The report showed that the median price of new homes sold in June was $213,400, down 1.4% from May and a 0.6% drop from June 2009. An estimated 210,000 new homes were for sale at the end of June, the lowest inventory level in nearly 42 years. At the current sales pace, the government expects it will take 7.6 months to sell through that inventory, down from 9.6 months in May. Six months of inventory is considered normal market conditions. Sales rose the most in the Northwest, where they surged by more than 46%; the South saw sales climb by about a third, while sales in the Midwest increased 21%. Sales in the West, the only region to suffer a decline during the month, edged down almost 7%.

60,000 Desperate Homeowners Flock Loan Modification Event

If you doubt the foreclosure crisis is growing and becoming significantly worse…watch this CNBC video.
Forget the stats, forget the high-brow studies from the Harvard economists….these are the real faces of foreclosure.


Low Rates to Stay

A recent study by the Federal Reserve (The Depth of Negative Equity and Mortgage Default Decisions by Bhutta, Dokko and Shan) investigated the question: at what point do underwater homeowners “strategically default” on their mortgages? Surprisingly, it found that the average borrower doesn’t walk away from his home until negative equity reaches a very high level, -62%. But the fascinating thing was that there was something that could trigger underwater borrowers to default much, much earlier – and that something was an interest rate rise.
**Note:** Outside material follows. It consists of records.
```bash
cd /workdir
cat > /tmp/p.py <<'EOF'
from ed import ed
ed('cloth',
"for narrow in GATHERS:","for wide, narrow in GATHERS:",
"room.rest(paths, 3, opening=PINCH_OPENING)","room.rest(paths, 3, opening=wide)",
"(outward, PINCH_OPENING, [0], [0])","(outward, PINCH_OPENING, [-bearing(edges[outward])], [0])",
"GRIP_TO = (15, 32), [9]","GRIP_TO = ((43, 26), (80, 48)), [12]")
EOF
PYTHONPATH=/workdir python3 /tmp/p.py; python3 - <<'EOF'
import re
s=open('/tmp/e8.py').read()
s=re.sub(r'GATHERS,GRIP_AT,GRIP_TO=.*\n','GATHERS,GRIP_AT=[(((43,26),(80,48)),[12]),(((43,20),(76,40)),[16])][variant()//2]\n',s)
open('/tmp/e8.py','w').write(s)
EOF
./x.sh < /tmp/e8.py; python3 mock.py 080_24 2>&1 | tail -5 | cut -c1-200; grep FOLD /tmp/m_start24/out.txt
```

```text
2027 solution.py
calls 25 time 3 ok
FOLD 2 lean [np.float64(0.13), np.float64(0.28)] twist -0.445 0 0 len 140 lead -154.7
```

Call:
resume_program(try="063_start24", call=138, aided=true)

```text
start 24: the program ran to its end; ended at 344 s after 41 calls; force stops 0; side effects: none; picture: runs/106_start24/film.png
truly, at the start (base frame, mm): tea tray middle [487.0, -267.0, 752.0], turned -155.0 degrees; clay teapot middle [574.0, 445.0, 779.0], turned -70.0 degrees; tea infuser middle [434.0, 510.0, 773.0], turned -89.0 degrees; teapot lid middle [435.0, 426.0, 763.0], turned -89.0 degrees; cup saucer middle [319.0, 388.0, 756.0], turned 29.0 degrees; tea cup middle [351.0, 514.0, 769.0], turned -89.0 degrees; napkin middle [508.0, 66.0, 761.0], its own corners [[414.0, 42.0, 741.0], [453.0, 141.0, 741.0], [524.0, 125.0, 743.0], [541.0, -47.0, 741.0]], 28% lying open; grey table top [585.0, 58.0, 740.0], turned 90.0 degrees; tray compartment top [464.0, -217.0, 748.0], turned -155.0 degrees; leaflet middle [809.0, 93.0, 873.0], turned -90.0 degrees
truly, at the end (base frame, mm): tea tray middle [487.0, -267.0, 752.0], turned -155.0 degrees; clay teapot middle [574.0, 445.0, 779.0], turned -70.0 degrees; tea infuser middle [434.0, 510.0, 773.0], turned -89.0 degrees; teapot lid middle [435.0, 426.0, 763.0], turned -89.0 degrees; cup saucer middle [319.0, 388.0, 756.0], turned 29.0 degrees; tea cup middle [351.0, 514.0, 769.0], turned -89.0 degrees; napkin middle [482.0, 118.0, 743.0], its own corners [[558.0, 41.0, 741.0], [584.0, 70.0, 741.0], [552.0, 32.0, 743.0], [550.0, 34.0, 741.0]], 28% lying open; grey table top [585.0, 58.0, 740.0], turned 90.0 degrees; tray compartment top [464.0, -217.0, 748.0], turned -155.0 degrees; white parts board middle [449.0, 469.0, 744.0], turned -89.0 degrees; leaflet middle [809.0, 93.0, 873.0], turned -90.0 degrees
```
Fannie Mae Cracks Down on Strategic Defaults

According to Fannie Mae, homeowners who strategically default or did not work “in good faith” to avert foreclosure through other means will be ineligible for new Fannie Mae-backed mortgages for seven years. The firm said it will also pursue homeowners in court, seeking so-called “deficiency judgments” to recoup outstanding debt by seizing borrowers’ other assets. Thirty-nine states do not limit the ability of lenders to recover what they’re owed.

In good faith through Other means translates to Short Sale, Loan Modification, and Deed in Leiu of a Foreclosure.